Dutch troops were initially warmly welcomed by the population and were cheered as they marched through London on 18 December 1688. King James's own companies were suspicious, though, and sought assurance that James himself would be safe. In response, James remarked that the Dutch could scarcely treat him worse than his own subjects had. Following their arrival at Whitehall, Westminster, and St James's Palace, William's forces proceeded to march into London to the 'disgust of the English soldiers'. Subsequently, troops dispersed throughout the suburbs to areas such as Chelsea, Kensington, and adjoining districts.

==Glorious Revolution ==

Morale in James's army collapsed, and James was advised to retreat – in the circumstances, a practical admission of defeat. On 23 December, with the blessing of William, James fled into exile in France. He took residence in the palace at St. Germain-en-Laye, where Louis XIV installed him and treated him with all due ceremony as a king.

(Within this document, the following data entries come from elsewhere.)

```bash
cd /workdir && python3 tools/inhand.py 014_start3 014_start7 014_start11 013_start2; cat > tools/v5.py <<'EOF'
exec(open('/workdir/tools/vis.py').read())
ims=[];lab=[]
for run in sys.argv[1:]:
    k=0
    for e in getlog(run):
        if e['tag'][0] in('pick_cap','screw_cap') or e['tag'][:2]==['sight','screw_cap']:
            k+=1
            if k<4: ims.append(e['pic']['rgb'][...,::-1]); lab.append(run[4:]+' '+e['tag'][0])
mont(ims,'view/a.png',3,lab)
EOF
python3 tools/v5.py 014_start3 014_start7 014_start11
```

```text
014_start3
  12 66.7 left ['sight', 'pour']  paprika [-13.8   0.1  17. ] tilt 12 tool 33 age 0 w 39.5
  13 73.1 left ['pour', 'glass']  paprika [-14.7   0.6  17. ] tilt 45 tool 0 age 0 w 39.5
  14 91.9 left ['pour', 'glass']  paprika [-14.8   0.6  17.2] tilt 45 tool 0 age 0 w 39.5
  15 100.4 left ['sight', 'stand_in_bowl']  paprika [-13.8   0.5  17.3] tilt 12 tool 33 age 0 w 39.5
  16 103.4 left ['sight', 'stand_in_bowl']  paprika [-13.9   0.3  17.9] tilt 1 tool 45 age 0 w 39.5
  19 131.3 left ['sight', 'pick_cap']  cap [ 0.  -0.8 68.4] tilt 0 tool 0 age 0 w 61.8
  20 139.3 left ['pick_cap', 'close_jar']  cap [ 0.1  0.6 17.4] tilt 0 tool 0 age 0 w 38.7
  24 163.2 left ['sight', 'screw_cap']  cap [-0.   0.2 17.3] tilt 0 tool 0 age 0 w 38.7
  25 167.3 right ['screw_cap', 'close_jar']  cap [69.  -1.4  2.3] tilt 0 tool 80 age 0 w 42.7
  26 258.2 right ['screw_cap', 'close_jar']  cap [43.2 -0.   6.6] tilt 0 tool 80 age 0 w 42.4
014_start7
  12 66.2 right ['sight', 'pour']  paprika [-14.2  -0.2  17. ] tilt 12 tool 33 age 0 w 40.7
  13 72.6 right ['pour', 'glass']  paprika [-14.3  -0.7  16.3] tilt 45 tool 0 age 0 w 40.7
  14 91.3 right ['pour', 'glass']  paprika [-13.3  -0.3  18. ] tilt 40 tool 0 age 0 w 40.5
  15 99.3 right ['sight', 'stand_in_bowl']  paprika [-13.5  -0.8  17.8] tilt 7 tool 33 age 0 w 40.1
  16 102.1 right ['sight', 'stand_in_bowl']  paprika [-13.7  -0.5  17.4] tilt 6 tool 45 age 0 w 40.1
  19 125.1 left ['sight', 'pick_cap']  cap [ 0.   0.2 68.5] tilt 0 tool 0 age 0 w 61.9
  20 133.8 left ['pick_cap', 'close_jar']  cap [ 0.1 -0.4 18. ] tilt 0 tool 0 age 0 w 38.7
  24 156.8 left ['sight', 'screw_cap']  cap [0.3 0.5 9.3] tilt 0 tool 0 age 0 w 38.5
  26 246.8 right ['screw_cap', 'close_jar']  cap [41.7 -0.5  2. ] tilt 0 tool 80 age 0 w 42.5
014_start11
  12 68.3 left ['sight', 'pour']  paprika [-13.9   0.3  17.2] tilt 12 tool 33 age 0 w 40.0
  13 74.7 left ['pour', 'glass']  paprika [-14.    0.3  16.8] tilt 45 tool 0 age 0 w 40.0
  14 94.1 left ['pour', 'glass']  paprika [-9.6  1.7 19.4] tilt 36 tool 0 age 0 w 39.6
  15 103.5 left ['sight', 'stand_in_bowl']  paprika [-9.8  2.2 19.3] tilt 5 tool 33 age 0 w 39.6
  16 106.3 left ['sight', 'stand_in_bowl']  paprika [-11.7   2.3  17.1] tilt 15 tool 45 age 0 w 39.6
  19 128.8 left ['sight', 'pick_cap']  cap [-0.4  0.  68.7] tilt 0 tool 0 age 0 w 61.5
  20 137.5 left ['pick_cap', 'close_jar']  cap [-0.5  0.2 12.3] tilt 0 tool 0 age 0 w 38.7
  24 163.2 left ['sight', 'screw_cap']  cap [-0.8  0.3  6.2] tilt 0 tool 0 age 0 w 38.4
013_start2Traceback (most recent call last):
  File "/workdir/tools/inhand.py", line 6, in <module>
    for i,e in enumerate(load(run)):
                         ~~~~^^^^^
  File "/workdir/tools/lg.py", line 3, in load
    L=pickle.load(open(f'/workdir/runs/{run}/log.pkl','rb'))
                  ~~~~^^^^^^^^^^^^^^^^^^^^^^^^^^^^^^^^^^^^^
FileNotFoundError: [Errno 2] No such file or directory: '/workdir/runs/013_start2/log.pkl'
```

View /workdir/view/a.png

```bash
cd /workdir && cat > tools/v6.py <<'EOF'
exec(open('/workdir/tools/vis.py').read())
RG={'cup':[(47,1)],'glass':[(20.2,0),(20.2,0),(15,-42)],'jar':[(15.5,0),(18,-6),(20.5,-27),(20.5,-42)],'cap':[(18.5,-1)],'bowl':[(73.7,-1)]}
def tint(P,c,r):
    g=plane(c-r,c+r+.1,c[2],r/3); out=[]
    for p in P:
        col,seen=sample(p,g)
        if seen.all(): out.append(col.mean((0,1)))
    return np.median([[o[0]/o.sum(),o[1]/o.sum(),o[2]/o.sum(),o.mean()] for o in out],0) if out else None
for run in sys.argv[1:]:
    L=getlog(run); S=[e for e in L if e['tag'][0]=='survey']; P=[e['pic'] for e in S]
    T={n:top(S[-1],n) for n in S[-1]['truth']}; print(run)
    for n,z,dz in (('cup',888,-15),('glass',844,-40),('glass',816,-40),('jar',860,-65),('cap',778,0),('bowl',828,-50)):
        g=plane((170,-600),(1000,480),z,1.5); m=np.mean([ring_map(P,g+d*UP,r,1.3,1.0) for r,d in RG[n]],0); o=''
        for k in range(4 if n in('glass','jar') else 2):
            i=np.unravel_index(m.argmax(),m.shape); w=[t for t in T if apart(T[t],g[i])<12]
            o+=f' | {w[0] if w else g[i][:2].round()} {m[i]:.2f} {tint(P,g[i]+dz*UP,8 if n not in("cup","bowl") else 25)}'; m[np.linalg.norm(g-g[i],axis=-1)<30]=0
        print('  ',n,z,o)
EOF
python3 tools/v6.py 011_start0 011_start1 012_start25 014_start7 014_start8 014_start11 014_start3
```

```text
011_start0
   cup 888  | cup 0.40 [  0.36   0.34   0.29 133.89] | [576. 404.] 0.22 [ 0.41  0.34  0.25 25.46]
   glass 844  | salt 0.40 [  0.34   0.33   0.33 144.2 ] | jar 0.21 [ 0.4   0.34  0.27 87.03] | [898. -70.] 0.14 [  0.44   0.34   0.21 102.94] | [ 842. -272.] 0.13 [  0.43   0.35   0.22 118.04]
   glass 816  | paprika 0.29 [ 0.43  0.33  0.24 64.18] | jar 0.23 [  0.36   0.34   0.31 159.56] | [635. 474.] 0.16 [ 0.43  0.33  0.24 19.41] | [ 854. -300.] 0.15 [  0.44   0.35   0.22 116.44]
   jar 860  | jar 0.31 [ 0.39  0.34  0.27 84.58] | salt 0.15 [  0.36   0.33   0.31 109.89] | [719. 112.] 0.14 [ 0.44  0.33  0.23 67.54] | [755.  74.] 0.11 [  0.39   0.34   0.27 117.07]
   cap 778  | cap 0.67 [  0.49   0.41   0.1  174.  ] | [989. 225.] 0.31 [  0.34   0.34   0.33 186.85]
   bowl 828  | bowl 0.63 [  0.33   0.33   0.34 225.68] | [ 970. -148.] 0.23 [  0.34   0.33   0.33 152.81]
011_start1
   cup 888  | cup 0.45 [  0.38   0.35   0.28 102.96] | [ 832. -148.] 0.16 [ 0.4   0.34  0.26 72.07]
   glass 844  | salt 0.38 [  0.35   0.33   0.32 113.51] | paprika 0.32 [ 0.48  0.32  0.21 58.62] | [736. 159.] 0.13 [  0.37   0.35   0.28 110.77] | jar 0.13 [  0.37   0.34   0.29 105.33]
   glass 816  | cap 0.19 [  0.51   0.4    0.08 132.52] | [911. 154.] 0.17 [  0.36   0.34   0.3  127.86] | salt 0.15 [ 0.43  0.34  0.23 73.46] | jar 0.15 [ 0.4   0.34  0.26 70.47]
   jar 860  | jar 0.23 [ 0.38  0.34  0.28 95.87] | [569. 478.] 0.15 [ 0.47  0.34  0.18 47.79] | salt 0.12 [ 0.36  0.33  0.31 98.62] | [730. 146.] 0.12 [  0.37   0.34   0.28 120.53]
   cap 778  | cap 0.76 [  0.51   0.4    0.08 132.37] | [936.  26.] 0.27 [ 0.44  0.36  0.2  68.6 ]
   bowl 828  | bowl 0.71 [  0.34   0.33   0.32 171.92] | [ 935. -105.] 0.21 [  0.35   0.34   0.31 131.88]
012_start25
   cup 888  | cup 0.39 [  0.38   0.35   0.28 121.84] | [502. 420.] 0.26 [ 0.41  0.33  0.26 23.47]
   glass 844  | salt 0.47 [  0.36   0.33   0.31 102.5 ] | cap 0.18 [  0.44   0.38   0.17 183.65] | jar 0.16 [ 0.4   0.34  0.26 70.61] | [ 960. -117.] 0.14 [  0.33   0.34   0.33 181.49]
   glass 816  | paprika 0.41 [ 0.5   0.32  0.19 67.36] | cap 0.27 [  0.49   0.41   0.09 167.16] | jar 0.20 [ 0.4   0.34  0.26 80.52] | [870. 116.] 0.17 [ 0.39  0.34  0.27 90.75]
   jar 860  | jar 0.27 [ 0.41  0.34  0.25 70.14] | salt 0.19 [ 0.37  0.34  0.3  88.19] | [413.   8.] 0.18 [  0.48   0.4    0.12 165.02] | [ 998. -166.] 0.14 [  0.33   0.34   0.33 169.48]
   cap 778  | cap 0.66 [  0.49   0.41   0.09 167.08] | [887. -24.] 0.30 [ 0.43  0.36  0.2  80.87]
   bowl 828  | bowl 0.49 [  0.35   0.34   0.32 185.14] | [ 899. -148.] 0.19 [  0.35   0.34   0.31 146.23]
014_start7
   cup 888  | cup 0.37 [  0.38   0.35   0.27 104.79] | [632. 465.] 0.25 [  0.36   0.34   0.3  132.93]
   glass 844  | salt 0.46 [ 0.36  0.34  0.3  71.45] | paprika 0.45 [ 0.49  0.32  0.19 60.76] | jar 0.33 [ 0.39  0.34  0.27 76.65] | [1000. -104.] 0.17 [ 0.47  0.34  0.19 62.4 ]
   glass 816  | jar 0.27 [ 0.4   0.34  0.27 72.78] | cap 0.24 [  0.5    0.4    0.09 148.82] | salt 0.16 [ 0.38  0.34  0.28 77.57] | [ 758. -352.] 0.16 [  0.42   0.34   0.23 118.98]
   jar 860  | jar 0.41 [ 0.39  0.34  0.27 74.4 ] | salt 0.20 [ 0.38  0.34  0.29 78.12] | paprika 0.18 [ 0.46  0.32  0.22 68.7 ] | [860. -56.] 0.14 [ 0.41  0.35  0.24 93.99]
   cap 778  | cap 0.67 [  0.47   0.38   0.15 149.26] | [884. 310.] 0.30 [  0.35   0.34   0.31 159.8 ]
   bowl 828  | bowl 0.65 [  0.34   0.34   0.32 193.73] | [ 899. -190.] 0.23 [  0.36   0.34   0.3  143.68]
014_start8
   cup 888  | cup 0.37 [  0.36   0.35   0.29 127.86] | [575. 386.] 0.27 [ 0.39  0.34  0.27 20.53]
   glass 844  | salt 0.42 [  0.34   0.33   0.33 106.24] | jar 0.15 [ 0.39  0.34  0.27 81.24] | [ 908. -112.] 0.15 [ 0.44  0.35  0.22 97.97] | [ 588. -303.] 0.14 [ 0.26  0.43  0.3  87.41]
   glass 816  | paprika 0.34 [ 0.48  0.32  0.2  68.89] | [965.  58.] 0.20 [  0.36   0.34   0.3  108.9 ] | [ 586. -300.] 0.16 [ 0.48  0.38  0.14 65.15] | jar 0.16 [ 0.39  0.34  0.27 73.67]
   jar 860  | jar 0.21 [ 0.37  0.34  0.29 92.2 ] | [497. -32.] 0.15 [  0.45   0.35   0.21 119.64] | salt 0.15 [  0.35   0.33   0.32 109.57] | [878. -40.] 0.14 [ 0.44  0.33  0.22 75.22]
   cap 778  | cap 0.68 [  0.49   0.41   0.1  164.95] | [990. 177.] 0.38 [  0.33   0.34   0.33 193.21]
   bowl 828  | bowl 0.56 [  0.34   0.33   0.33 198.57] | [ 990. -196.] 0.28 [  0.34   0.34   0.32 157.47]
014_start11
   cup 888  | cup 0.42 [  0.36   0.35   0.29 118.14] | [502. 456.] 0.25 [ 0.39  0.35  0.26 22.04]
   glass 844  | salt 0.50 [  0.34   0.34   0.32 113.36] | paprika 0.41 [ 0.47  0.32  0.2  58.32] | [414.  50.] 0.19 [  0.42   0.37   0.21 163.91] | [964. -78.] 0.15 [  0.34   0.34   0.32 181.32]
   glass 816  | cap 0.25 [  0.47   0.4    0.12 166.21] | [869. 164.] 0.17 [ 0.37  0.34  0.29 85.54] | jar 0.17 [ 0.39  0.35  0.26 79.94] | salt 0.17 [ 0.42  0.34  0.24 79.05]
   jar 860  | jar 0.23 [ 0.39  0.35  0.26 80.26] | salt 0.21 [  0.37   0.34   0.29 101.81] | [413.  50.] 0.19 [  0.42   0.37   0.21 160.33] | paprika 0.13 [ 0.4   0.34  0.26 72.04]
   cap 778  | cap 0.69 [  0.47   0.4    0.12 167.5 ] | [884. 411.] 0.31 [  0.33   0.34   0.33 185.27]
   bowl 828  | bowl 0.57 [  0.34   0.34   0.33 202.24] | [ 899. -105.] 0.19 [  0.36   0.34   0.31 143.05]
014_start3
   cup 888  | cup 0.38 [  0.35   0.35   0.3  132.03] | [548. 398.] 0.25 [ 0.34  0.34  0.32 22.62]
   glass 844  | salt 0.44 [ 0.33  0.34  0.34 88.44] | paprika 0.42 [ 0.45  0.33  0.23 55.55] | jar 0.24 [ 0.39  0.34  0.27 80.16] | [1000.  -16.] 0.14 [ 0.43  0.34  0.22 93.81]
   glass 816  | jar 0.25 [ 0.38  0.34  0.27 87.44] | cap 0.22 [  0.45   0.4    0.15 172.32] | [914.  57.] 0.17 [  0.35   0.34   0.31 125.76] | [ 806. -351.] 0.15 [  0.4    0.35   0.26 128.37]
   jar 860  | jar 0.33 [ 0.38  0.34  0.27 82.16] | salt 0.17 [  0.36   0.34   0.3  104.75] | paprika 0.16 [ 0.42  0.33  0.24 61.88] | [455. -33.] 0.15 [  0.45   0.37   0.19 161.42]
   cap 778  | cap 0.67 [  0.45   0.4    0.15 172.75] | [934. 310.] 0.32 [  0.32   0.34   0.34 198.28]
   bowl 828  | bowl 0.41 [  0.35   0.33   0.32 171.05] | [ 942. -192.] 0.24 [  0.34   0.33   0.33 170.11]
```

In January 1689, a new English parliament was elected, and William was crowned king on 11 April, by which time growing anti-Dutch sentiment had become particularly noticeable in London. With some exceptions, The Disbanding the Army Act 1698 required King William's army to be disbanded by 26th March 1699.

==Aftermath==
Commenting on the period, Jonathan Israel said "the whole business came to seem so improbable that by common consent, scholarly and popular, it was simply erased from the record."